The Mandrake artist cabanas, London, UK

The Mandrake artist cabanas:
Cave painting

As one of London’s most eclectic hotels, The Mandrake has turned heads left, right and centre since opening in 2017. But the chic Fitzrovia property isn’t resting on its laurels. Instead, it’s just unveiled a number of private dining spaces customised by artists who share the hotel’s vision of holistic hedonism: The Mandrake artist cabanas.
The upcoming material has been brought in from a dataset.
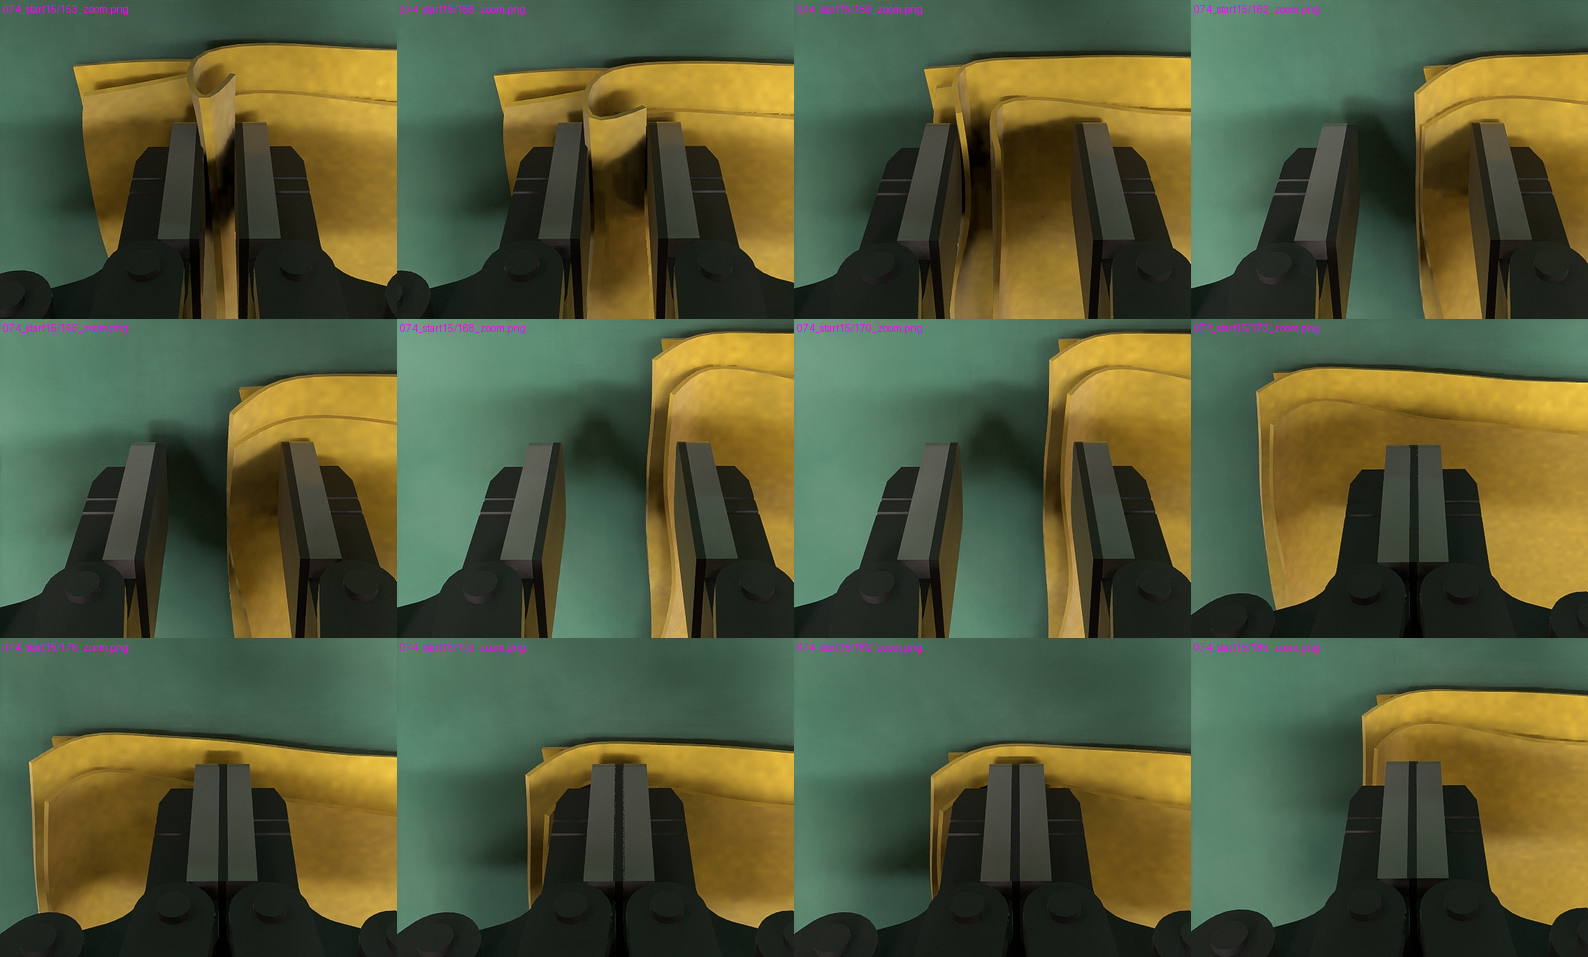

There are only so many creative ideas you can bring to fruition within a single hotel. That’s what we thought until we checked into The Mandrake after it first opened. But coming face to face with the property’s penchant for all that’s whimsical and wonderful, we quickly realised this place was fearless, ambitious and perhaps a bit crazy – it made for such a lasting impression, we ended up checking back in for a fully-fledged photo shoot shortly after. And having gotten a peak at The Mandrake’s brand-new, artist-curated dining cabanas, we’re once more planning a staycation at our favourite Fitzrovia bolthole.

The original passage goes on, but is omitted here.